A hunger to preserve a piece of American culture and a developing interest in food are the main ingredients that prompted the cookbook, said Derek Nicholas, who is a member of the Red Cliff Band of Lake Superior Chippewa, and a senior at University of Minnesota, Morris, in rural western Minnesota.

“Back in the day, elders would take their sons and their daughters out fishing and they would use the language,” he said. “You’d hear how to catch the fish, how to net fish, how to cook the fish. Nowadays that’s just not the case. If we can revitalize the language and the food, or both, it will all come together as one.”

The cookbook includes simple and traditional recipes for each month of the year, including recipes for curried squash soup, venison chili and Nicholas’ favorite, the purple pollinator snack. That’s like a breakfast salad with berries and herbs, he said.

Along with recipes, the book includes Anishinaabemowin phrases like, Ininamawishin zhilwitaan or “pass me the salt.” It reports bits of history like how the people used different moons as a calendar of when to hunt, plant and harvest.

The book is available for free on the University of Minnesota website

“I think it is important because it’s our story,” Nicholas said. “If we lose our language, we lose our spirit.”

The book also features soft, pastel watercolors by Grace Miller, a University of Minnesota student who met Nicholas’ while volunteering for their school’s gardening club.  A conversation about native foods and plants led him to ask her to get involved, she said.

“My favorite part of the illustrations was chatting with Derek during the creative process and adding the final touches at the end,” she said.

Nicholas, who grew up in the suburbs of Milwaukee, said he had little knowledge of his cultural heritage when he arrived at the rural town in Minnesota as a college freshman. His classes sparked the need to learn more about his ancestors and help serve the community. His interest in food centers on food sovereignty, which is the idea that people deserve healthy and culturally appropriate foods.

Nicholas also created a meals program for low income people and worked to expand healthier options at a local food pantry.

Mary Jo Forbord, Nicholas’ supervisor at the University of Minnesota, said his interest in food might not have been what he expected when he arrived in the small Midwestern town sight-unseen after growing up in suburban Milwaukee, but he made a difference by connecting with community leaders and embracing his cultural roots.

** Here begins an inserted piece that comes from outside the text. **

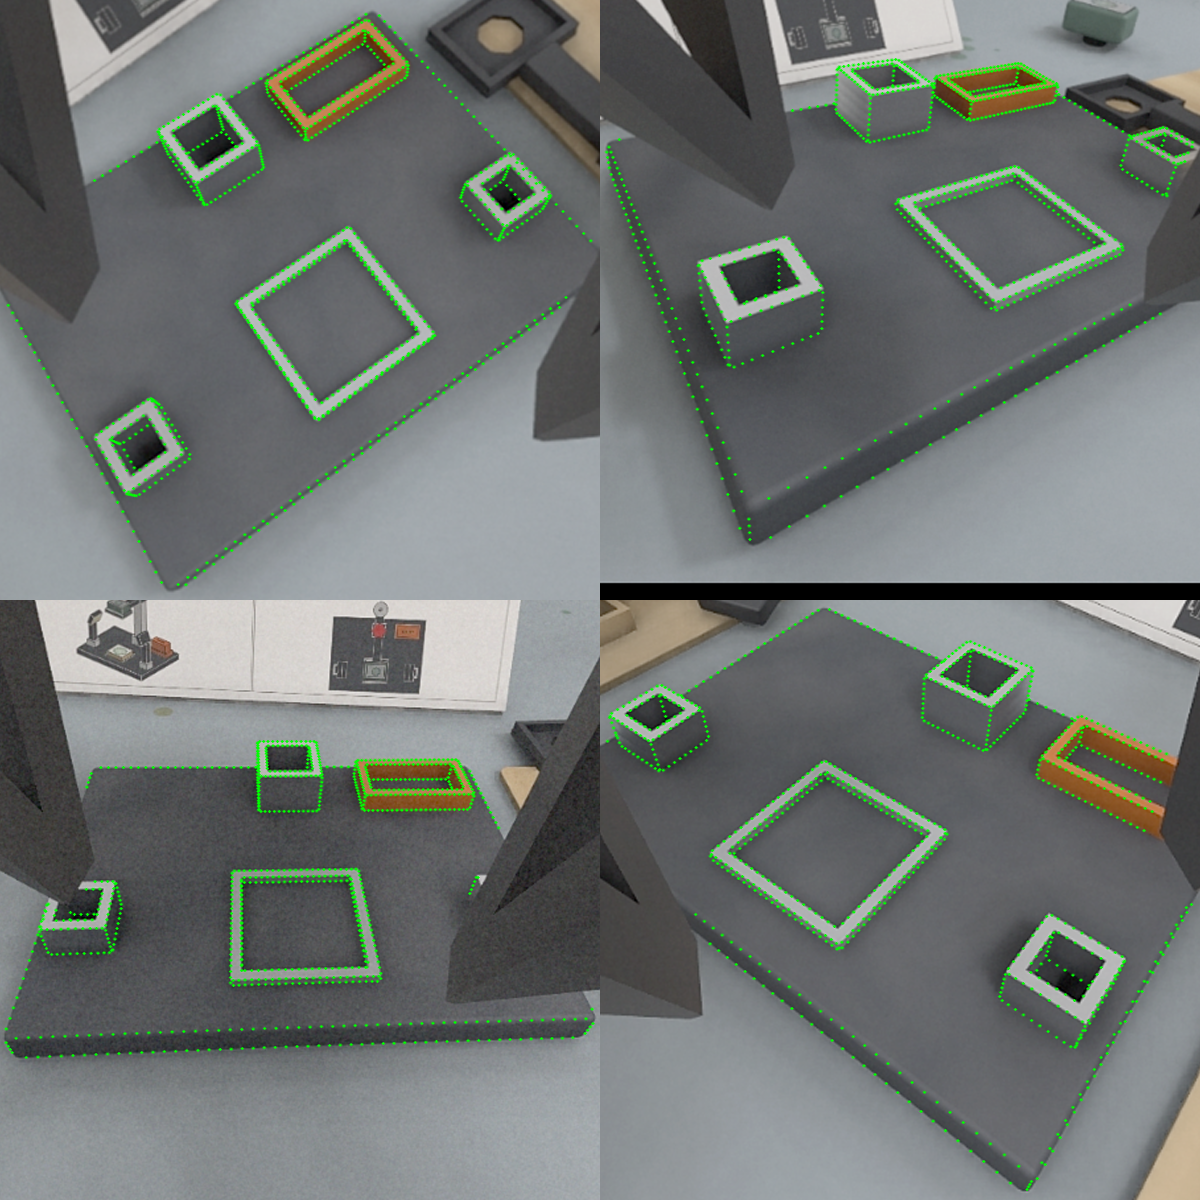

“I believe that food took Derek by surprise,” Forbord said.  “He exclaimed something like, ‘You’ve got to be kidding.’

“He was expecting something different from college than what he saw here. But as he looked deeper, his journey through food in this place led him in a direction where we can all see many good results.”

Nicholas graduates this fall with a degree in economics. He hopes to find work in food systems but may continue to graduate school.

The book is available for free on the University of Minnesota website. Print copies can be ordered at blurb.com for $16.

8 thoughts on “New cookbook highlights food of Great Lakes Indigenous peoples

  1. I figured out how to get to the print version. Click on the blurb link, then at the bottom under “About the creator”, click on the author’s name. Once there, you can click on the book again and there you will find the print version for order.

  2. I was about to buy the book, but I’m only seeing the e-book option. Please let us know where to buy the print version!

  3. It is good you have done this. I just received a copy of Sean Sherman’s “Sioux Chef’s Indigenous Kitchen” and I am looking forward to putting your book in my collection. I grew up in Amherstburg, ON and now live in Saskatoon, SK. I am interested in the traditional aboriginal diet because obesity is a chronic issue among us who haven’t the metabolic ability to process these high carb diets imposed by the dominant culture.

  4. This is great you might want to be in touch with the Native American studies.program at NMU in Marquette, Michigan. Who do wonderful studies on this very topic. Would make a nice sequel.

  5. A great effort and a good introduction for someone like me and for my young daughter, Please note that Indigenous Peoples should always be capitalized, including in Titles.